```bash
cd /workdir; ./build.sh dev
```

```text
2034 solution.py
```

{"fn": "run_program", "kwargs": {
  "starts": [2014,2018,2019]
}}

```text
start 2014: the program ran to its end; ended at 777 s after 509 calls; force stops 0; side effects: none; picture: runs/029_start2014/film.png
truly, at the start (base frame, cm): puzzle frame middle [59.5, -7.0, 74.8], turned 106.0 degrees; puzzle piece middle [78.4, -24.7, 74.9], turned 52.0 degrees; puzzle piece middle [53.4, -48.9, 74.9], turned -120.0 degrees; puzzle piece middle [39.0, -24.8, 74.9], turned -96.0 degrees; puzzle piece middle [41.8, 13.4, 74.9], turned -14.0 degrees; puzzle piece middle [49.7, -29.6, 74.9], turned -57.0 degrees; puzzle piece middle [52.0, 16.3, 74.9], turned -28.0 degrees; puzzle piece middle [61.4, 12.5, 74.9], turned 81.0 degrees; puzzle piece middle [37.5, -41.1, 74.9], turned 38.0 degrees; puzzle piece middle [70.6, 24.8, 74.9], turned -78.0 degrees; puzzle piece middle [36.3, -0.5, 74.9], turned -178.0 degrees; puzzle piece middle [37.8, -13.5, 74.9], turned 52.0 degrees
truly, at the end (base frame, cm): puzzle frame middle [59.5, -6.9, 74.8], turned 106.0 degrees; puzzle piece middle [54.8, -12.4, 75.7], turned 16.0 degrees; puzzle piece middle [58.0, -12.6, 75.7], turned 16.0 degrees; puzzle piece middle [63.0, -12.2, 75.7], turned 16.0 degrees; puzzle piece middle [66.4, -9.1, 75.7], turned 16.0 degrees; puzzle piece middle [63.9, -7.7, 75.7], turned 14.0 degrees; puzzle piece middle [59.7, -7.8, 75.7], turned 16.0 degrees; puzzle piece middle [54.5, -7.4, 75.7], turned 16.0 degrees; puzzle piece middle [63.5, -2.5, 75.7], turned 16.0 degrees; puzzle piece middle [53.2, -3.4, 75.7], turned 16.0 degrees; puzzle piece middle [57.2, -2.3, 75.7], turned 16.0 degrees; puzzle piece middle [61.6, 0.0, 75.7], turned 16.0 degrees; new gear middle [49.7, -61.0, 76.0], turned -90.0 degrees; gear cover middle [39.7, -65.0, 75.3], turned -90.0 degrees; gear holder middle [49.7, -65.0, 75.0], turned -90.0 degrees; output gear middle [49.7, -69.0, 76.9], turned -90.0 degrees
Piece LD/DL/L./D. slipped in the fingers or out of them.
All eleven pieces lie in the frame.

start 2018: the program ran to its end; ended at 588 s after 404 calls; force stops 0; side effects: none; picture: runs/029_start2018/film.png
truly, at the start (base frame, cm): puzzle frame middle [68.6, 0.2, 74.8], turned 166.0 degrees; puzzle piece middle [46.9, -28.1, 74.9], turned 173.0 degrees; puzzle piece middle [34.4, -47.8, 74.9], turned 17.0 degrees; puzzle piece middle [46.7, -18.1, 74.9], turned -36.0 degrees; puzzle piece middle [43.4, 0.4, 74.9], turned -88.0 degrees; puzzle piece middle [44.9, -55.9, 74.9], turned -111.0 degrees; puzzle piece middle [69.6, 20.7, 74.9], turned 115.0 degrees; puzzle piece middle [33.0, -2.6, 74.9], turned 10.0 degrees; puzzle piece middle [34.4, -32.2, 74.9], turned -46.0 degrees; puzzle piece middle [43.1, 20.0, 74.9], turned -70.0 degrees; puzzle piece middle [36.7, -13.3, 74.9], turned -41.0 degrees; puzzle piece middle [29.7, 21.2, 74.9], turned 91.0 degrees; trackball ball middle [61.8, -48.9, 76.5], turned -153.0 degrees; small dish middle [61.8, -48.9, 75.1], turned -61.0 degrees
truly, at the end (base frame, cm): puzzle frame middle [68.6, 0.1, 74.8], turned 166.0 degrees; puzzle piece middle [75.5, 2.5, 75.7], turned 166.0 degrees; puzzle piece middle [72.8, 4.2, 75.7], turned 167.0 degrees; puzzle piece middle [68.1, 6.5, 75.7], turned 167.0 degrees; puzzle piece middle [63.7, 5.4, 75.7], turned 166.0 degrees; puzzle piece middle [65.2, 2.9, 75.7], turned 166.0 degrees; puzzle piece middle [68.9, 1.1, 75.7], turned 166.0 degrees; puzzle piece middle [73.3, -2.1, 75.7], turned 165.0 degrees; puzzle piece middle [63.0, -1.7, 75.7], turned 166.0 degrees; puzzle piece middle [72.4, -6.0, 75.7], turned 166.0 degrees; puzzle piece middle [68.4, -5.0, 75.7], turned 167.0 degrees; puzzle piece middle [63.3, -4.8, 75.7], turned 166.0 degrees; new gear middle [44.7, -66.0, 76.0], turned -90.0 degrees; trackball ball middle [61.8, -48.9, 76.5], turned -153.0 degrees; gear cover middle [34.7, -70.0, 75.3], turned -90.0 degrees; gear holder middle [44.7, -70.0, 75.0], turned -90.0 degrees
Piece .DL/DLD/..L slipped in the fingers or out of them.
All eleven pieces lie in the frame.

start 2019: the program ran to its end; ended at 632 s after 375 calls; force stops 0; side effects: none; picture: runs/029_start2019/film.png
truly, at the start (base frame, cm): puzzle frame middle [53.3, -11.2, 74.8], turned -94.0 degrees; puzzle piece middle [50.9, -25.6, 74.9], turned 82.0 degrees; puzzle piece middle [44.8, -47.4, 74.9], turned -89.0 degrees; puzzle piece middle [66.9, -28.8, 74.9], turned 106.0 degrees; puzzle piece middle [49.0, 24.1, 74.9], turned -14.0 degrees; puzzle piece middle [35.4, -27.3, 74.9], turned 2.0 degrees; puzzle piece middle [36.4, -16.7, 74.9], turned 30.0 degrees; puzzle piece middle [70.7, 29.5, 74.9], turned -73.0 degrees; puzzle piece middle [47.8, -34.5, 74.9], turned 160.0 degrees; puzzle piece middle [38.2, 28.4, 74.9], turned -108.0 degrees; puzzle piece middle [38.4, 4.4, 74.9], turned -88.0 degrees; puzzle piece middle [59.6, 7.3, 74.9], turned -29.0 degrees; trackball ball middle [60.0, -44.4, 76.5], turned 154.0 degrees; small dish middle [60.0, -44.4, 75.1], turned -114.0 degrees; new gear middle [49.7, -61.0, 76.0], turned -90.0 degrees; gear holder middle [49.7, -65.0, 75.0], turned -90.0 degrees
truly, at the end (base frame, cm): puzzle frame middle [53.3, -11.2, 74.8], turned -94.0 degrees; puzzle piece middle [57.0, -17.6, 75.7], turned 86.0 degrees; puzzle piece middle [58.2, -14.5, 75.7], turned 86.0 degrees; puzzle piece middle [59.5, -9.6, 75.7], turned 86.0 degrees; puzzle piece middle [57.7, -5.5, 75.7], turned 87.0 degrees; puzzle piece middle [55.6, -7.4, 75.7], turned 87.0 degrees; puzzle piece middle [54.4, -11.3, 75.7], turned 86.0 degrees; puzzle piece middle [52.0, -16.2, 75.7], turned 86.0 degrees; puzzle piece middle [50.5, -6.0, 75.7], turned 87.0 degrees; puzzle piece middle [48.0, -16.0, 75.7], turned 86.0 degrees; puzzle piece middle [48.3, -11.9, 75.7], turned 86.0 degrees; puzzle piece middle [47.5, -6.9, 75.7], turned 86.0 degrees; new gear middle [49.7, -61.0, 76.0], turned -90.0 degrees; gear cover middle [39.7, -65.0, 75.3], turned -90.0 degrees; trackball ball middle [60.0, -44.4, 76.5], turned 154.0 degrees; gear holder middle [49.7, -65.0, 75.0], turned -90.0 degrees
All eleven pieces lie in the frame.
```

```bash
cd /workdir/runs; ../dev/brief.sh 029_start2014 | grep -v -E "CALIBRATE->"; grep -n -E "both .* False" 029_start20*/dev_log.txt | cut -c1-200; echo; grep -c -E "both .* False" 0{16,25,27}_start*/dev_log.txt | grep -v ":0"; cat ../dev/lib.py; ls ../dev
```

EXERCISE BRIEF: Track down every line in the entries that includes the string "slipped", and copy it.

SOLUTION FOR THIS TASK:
Piece LD/DL/L./D. slipped in the fingers or out of them.
Piece .DL/DLD/..L slipped in the fingers or out of them.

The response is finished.